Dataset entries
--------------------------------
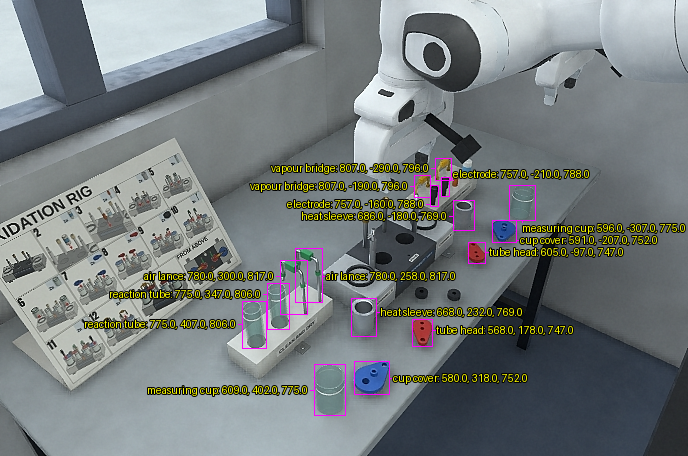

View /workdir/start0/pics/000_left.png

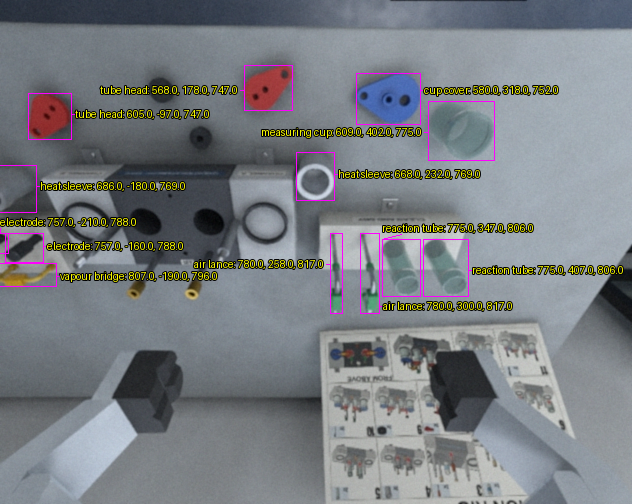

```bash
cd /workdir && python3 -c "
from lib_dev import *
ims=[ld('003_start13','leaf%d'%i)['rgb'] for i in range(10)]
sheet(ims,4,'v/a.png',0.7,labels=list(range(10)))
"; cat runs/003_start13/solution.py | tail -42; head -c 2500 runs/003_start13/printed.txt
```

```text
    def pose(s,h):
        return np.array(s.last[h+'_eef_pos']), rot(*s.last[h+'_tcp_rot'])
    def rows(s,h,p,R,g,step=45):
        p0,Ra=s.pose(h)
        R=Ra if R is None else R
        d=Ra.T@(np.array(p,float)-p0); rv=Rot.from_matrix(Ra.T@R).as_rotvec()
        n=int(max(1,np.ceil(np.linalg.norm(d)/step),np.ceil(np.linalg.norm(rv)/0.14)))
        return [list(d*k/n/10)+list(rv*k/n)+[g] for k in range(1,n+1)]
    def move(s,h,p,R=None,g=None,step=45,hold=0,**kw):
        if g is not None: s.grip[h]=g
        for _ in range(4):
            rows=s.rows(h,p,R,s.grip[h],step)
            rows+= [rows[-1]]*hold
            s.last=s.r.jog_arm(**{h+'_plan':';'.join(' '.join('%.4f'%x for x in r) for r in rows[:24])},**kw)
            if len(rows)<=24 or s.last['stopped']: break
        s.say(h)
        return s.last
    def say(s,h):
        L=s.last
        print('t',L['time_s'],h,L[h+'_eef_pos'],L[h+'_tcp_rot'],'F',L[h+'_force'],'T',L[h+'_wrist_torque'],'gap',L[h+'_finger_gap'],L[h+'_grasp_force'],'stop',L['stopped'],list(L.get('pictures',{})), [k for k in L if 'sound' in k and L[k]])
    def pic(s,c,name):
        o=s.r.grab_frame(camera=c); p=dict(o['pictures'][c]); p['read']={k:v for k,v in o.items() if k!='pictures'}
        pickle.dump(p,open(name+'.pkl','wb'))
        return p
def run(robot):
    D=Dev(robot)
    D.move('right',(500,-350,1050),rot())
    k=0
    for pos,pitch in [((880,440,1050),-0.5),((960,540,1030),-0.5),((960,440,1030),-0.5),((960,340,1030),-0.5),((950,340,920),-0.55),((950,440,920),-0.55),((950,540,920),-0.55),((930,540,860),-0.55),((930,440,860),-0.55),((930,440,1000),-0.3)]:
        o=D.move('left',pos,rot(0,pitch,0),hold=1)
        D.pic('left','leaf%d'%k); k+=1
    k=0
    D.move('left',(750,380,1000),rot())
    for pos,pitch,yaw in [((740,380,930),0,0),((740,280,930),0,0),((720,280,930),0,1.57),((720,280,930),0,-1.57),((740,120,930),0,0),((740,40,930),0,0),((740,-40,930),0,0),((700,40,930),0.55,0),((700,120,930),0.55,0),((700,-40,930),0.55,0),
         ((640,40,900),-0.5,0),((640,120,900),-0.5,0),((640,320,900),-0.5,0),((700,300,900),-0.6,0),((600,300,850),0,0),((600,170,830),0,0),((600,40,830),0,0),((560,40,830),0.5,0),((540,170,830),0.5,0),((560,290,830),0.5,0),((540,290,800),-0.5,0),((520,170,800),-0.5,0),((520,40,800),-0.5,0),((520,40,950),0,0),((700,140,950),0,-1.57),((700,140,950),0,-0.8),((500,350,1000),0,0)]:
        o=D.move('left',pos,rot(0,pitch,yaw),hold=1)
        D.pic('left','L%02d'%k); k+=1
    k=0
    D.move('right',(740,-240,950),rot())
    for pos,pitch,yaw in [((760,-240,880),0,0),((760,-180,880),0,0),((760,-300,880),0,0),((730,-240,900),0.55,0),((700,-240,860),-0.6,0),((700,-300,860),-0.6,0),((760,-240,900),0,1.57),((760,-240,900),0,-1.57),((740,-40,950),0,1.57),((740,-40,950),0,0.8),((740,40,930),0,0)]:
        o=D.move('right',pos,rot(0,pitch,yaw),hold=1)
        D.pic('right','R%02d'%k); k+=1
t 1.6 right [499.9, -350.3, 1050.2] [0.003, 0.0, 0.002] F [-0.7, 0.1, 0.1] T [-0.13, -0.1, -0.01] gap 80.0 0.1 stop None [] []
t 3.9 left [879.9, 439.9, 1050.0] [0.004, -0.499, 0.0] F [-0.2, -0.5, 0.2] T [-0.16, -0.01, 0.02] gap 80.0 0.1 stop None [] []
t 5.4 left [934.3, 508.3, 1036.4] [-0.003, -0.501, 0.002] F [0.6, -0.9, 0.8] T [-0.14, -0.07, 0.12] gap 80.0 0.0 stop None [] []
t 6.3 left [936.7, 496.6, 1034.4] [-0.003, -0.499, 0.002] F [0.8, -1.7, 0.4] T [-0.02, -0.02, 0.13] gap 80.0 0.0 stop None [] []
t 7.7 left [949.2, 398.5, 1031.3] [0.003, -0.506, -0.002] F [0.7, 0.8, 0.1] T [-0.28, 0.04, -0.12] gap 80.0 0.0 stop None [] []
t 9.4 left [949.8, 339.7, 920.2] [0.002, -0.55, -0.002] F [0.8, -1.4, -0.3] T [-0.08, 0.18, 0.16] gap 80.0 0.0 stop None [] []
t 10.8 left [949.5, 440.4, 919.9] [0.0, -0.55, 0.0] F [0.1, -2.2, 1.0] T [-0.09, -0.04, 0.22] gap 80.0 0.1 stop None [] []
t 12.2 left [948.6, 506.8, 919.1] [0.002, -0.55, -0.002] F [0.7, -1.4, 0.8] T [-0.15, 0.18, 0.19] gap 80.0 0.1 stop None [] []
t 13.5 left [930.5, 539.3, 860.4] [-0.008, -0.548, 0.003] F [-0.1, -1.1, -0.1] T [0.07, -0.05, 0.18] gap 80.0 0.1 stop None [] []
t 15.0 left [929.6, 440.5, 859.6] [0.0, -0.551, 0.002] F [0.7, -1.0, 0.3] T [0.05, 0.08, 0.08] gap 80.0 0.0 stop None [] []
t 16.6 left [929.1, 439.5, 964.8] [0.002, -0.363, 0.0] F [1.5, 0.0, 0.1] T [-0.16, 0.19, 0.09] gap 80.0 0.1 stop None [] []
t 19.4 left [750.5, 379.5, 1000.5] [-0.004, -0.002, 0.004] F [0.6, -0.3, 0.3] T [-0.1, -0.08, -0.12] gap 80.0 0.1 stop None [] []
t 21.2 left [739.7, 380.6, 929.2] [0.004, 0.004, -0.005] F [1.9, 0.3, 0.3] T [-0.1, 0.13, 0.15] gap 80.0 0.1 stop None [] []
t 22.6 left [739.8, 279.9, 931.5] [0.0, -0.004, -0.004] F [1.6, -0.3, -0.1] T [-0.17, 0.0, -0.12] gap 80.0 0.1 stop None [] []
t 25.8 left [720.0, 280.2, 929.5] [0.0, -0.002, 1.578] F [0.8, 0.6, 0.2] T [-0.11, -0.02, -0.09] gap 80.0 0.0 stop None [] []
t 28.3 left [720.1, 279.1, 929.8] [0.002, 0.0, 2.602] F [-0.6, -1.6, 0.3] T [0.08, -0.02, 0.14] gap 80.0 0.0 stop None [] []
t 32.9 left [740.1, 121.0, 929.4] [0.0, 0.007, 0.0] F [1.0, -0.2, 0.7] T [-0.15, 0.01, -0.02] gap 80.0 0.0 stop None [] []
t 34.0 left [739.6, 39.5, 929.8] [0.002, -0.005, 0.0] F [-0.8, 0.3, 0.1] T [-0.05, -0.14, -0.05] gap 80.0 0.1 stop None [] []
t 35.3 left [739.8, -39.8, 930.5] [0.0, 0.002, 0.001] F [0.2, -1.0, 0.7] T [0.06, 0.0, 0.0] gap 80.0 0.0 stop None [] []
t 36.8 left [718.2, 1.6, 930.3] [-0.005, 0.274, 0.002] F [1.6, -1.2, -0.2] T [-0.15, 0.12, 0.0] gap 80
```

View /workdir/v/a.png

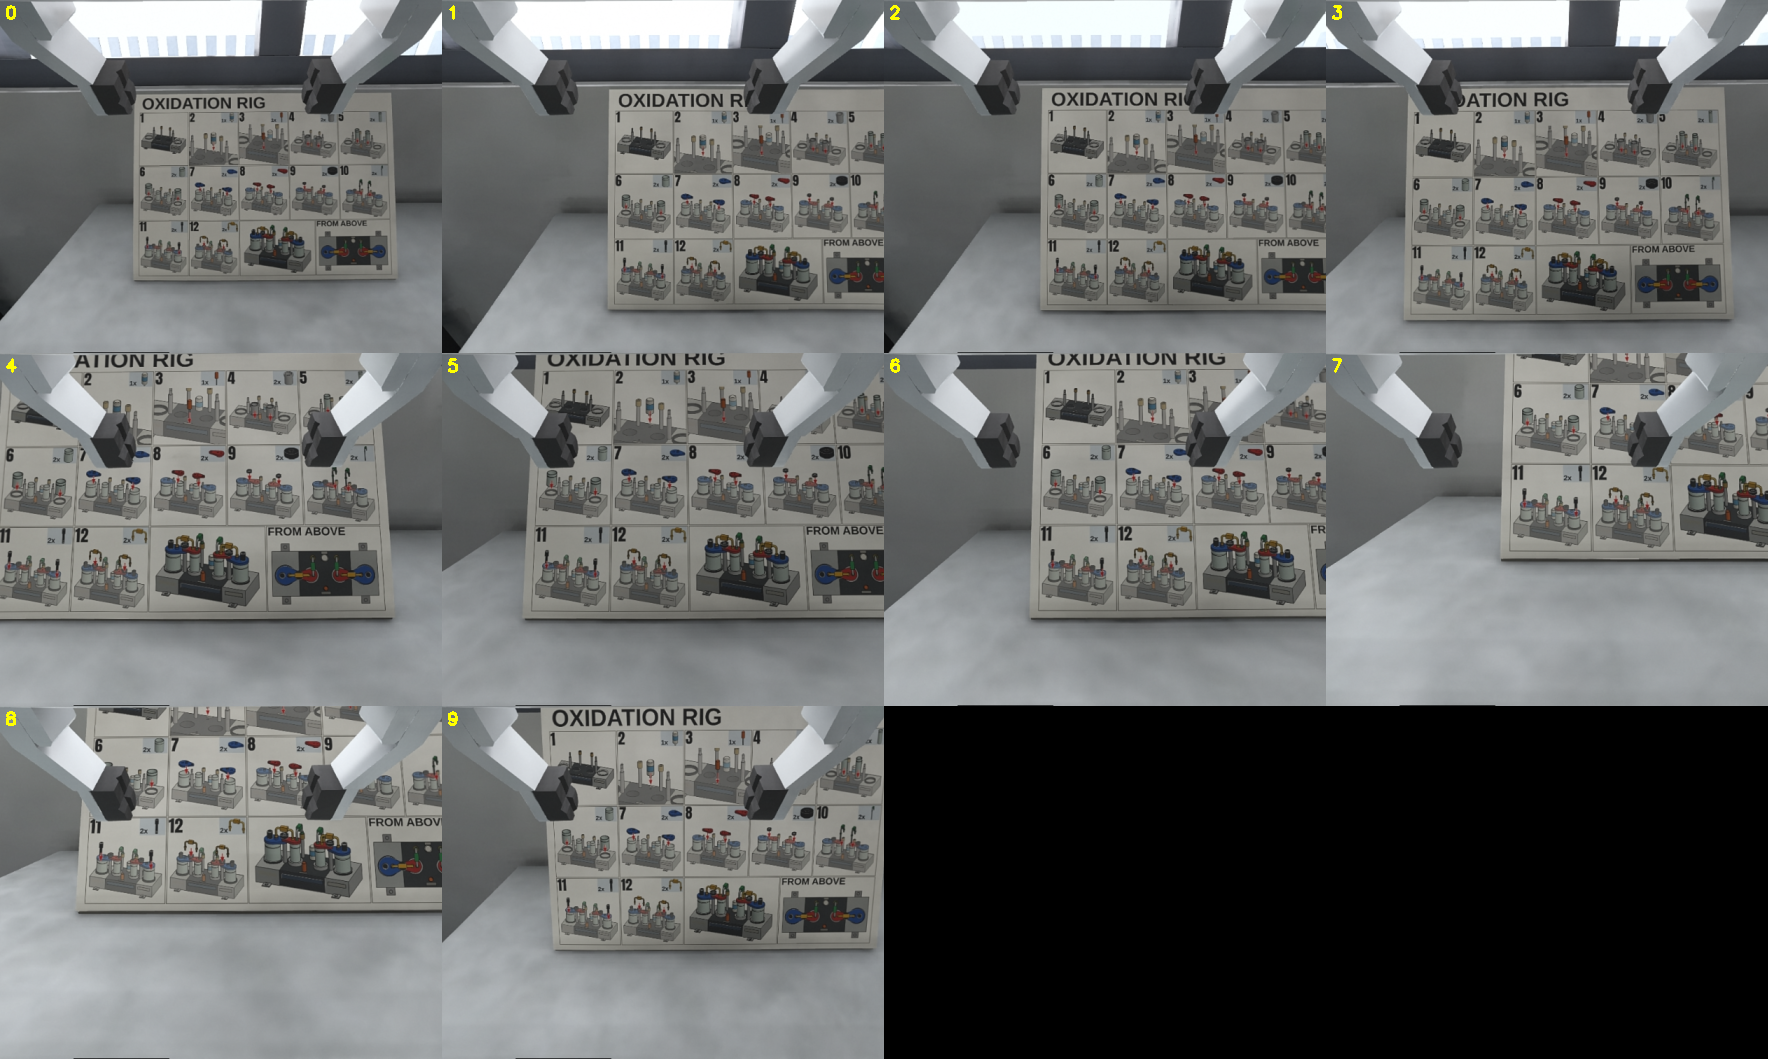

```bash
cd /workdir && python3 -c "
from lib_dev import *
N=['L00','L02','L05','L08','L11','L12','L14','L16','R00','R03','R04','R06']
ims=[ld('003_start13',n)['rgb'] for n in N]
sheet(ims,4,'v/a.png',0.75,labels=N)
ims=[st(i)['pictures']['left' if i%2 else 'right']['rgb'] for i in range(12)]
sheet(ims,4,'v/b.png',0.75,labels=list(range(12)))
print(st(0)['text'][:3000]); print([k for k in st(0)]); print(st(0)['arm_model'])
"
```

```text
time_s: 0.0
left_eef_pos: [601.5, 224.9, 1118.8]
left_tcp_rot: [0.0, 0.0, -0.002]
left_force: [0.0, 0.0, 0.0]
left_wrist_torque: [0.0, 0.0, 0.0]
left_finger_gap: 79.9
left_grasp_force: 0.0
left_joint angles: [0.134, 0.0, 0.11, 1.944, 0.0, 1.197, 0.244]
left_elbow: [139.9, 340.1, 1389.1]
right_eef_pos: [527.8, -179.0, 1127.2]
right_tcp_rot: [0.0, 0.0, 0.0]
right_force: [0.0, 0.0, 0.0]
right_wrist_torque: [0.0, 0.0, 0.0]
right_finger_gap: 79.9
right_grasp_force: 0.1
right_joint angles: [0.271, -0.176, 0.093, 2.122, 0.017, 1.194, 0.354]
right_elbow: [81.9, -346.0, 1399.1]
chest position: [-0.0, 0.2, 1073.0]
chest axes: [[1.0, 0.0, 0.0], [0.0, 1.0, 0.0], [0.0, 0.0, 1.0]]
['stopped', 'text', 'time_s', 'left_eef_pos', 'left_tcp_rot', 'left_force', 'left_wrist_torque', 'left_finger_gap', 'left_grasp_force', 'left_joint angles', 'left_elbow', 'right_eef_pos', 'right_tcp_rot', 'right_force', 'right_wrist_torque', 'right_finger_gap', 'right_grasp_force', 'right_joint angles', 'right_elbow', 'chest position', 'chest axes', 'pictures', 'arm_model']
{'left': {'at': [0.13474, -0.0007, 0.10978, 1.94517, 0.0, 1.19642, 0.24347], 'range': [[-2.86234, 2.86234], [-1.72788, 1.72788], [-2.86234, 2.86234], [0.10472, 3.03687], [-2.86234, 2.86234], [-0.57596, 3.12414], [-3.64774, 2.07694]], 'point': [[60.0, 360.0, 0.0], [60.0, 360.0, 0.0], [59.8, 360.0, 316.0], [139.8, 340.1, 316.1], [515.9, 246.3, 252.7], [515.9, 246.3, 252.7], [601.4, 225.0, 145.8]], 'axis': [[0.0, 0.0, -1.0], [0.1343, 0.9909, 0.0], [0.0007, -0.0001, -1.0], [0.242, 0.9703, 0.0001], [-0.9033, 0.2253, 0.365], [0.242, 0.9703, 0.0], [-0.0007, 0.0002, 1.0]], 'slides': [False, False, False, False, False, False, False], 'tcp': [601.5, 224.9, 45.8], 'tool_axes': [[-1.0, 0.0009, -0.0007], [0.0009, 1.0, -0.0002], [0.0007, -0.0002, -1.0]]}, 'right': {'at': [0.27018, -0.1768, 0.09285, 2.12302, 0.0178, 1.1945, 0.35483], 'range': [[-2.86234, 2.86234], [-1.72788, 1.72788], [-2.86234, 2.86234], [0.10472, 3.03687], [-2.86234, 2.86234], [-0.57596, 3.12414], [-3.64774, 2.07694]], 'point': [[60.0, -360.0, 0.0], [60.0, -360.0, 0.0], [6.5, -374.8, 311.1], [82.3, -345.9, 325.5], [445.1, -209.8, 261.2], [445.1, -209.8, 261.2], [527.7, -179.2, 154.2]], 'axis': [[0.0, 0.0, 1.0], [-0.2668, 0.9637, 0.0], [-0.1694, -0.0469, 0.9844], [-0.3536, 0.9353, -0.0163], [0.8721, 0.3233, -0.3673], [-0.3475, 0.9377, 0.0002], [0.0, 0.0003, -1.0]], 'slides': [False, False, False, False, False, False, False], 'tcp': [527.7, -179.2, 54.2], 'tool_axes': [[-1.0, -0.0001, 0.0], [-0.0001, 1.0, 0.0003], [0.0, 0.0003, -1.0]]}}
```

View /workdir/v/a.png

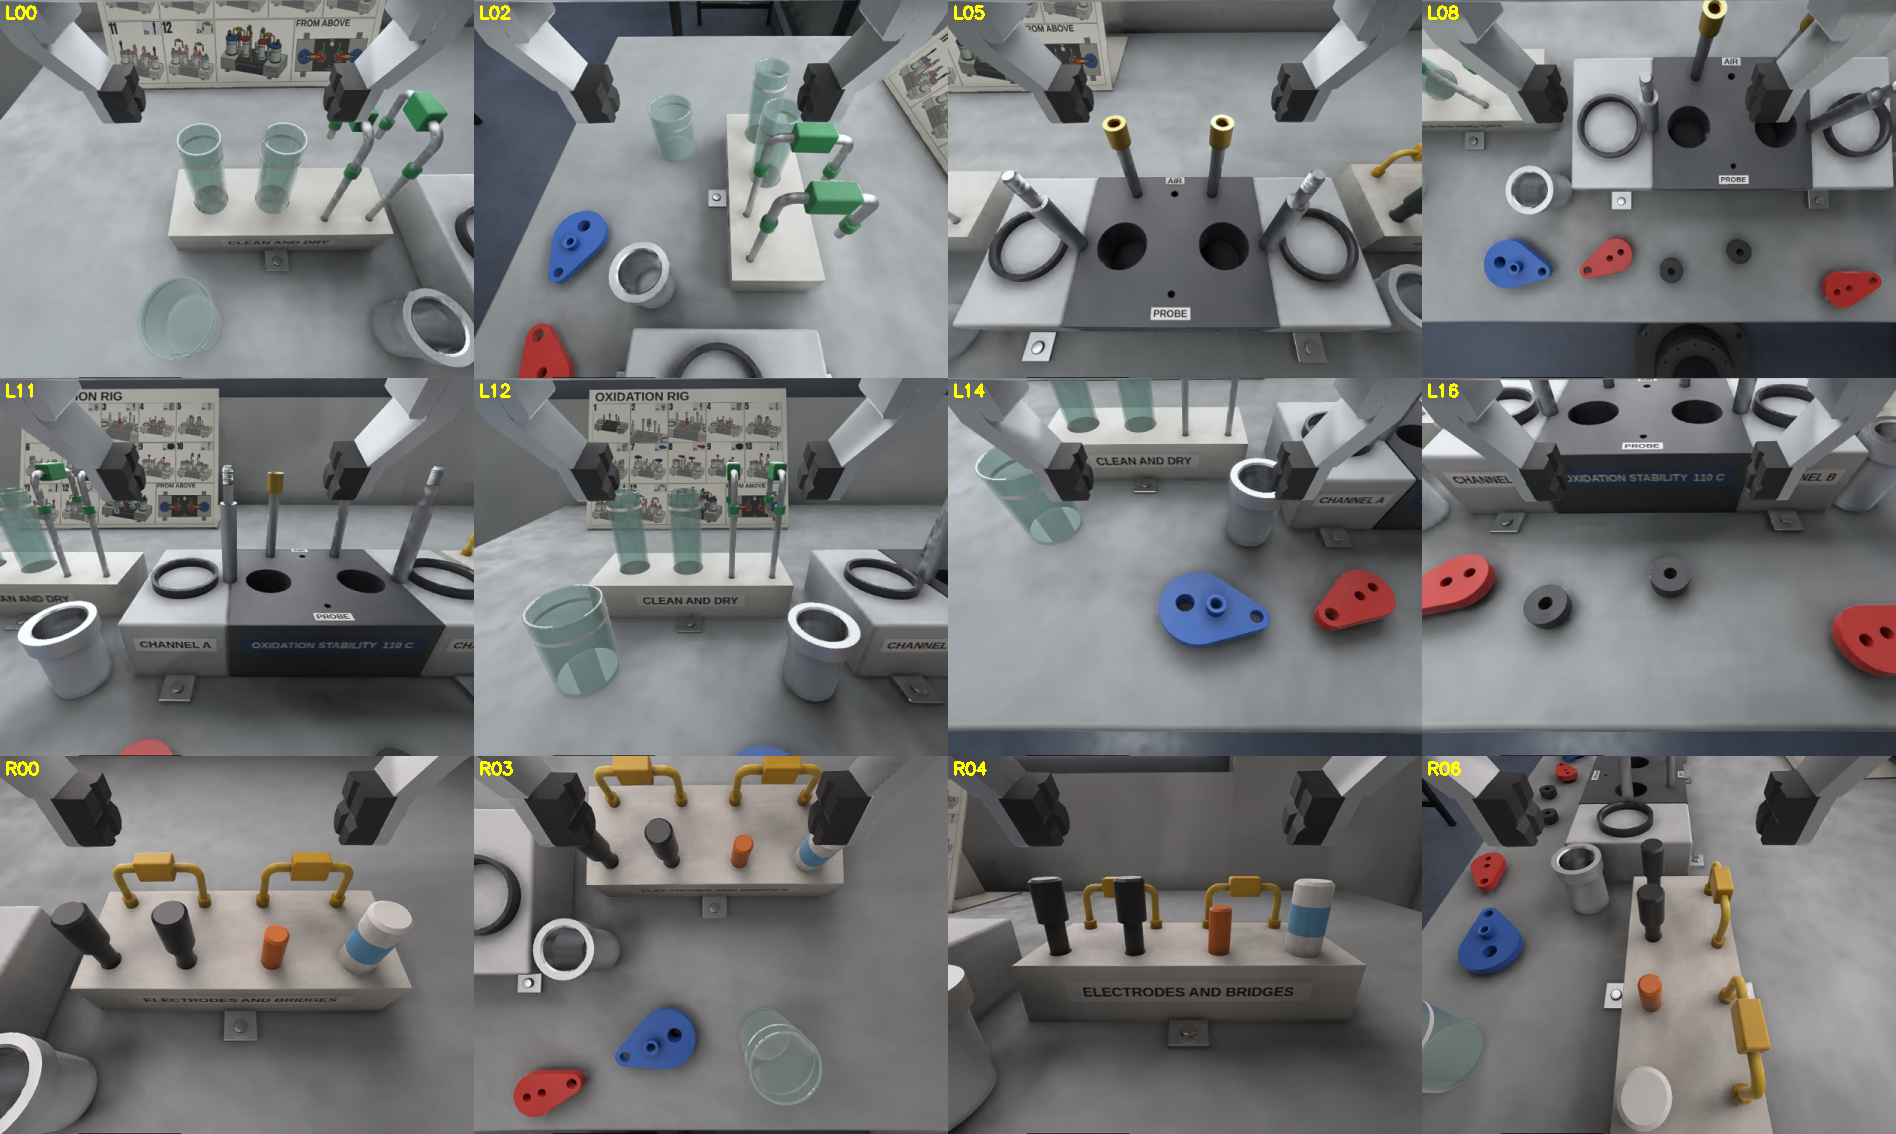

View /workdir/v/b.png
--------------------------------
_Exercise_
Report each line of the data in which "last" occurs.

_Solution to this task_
        return np.array(s.last[h+'_eef_pos']), rot(*s.last[h+'_tcp_rot'])
            s.last=s.r.jog_arm(**{h+'_plan':';'.join(' '.join('%.4f'%x for x in r) for r in rows[:24])},**kw)
            if len(rows)<=24 or s.last['stopped']: break
        return s.last
        L=s.last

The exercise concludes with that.